А в затишке под корневищем, по-детски приоткрыв рот, безмятежно спал маленький человечек, похитивший золотой ключик к богатствам суровой земли.

Огонь подобрался и безнаказанно грыз полу старенькой шинели, взбираясь вверх, надеясь уничтожить это неистовое существо, незвано вторгшееся в тайгу.

Проворонившие золото духи камлали и выли в бешеной круговерти метели, кружились, пугали прибойными ударами ветра и обессиливали в злобе.

Валерьян проснулся от ожога и торопливо затушил тлеющую полу. Штаны прогорели на бедре, он затёр дыру снегом и, подбросив в костёр дровишек, снова откинулся на смолисто отпаренном лапнике. Запах хвои кружил голову.

К утру разведрило. Снеговые тучи угнало за предел горизонта, и махрово, по-зимнему, нависли близкие звёзды.

Валерьян уже не мог уснуть, запрокинув голову, смотрел в открывшееся небо. Где-то там спешили к югу и горестно кагатали невидимые табуны гусей, до слёзной тьмы в глазах выворачивали душу.

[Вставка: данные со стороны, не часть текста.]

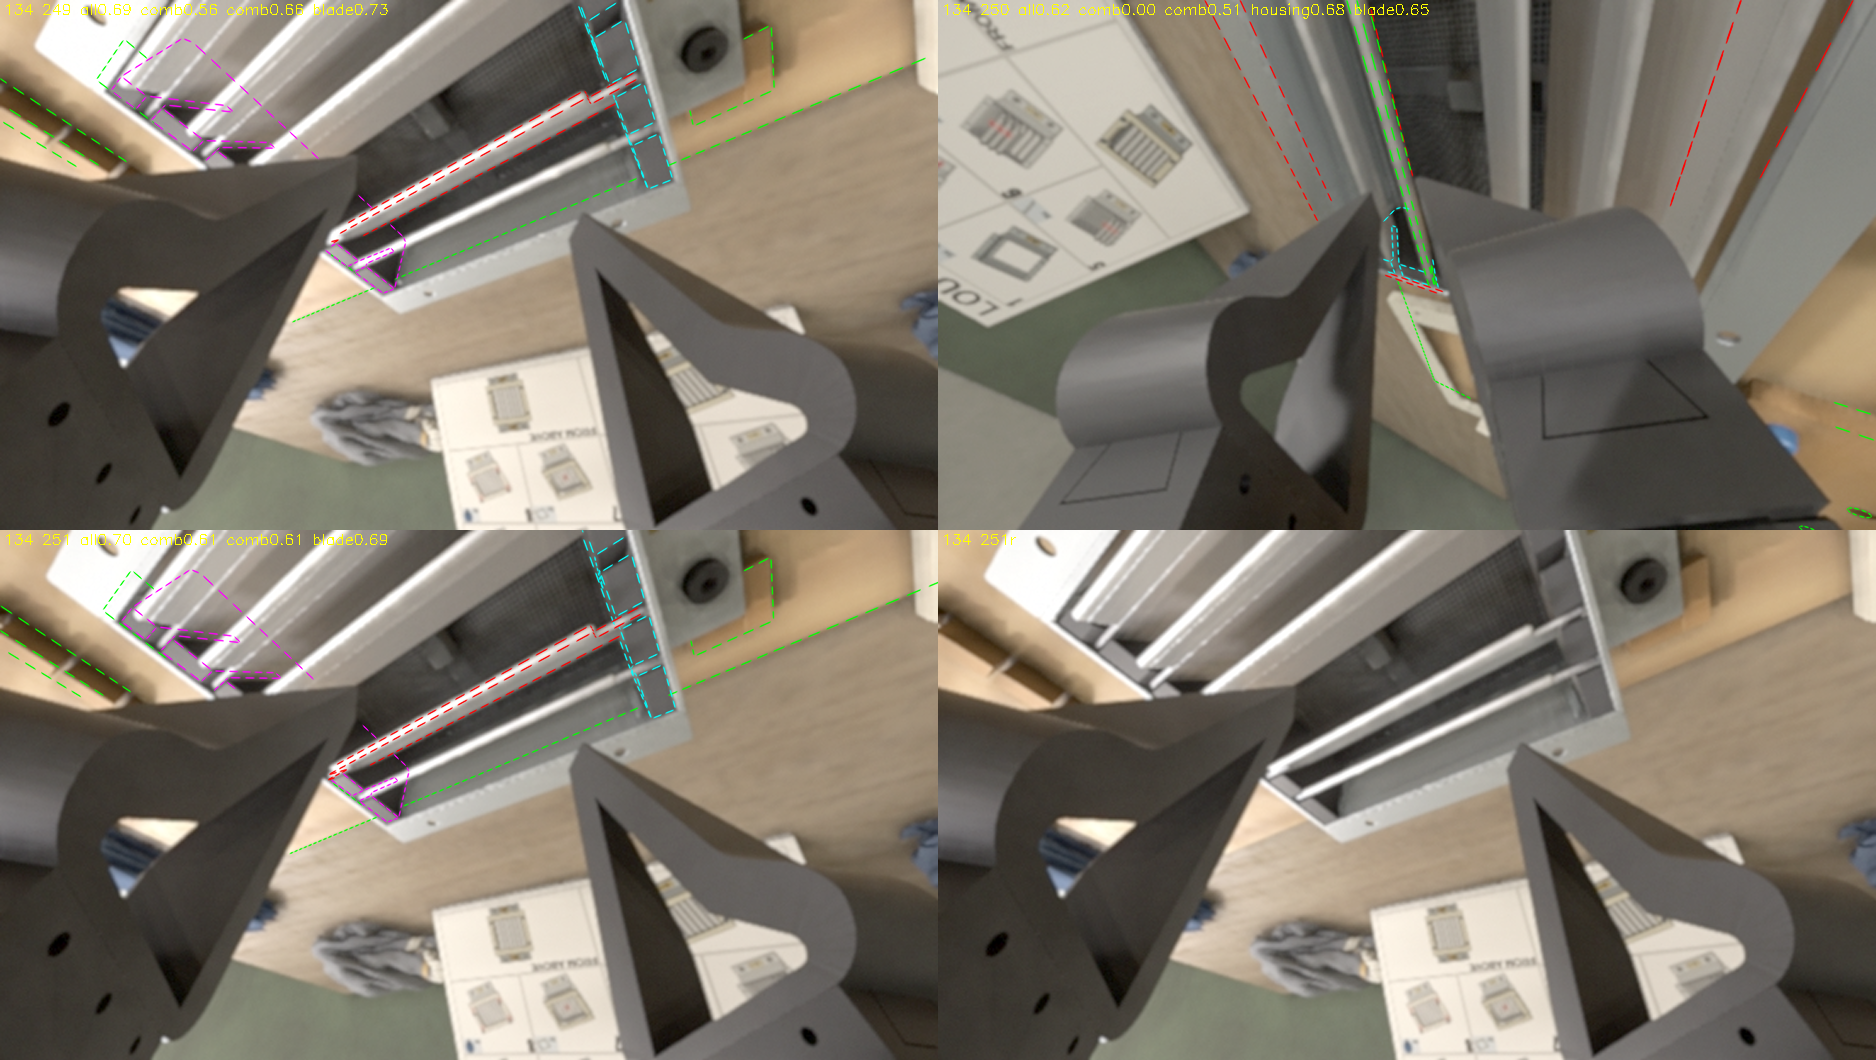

Мерцал кленовый лист в отсветах костра, тихо и нежно перемигиваясь со звёздами. Слегка подморозило, и всё звонила и звонила живая вода хрупкими льдинками, как дальние, канувшие в забытье колокола печальную заутреню.

Тайга, уставшая от шума, испятнав снег палыми от бурелома ветками и лесинами, смиренно притихла, слушая этот звон, подмерзала и жухла в розовеющей стылости цедящегося за хребтами рассвета.

Дико громыхнул железным листом карк черного ворона, он зафуркал где-то над головой пересвистом перьев и опять уронил жутковатый стон "к-кр-кр-кар-р-р-р!", простуженным сипом предрекая всему живому зимнюю долюшку и скудный корм.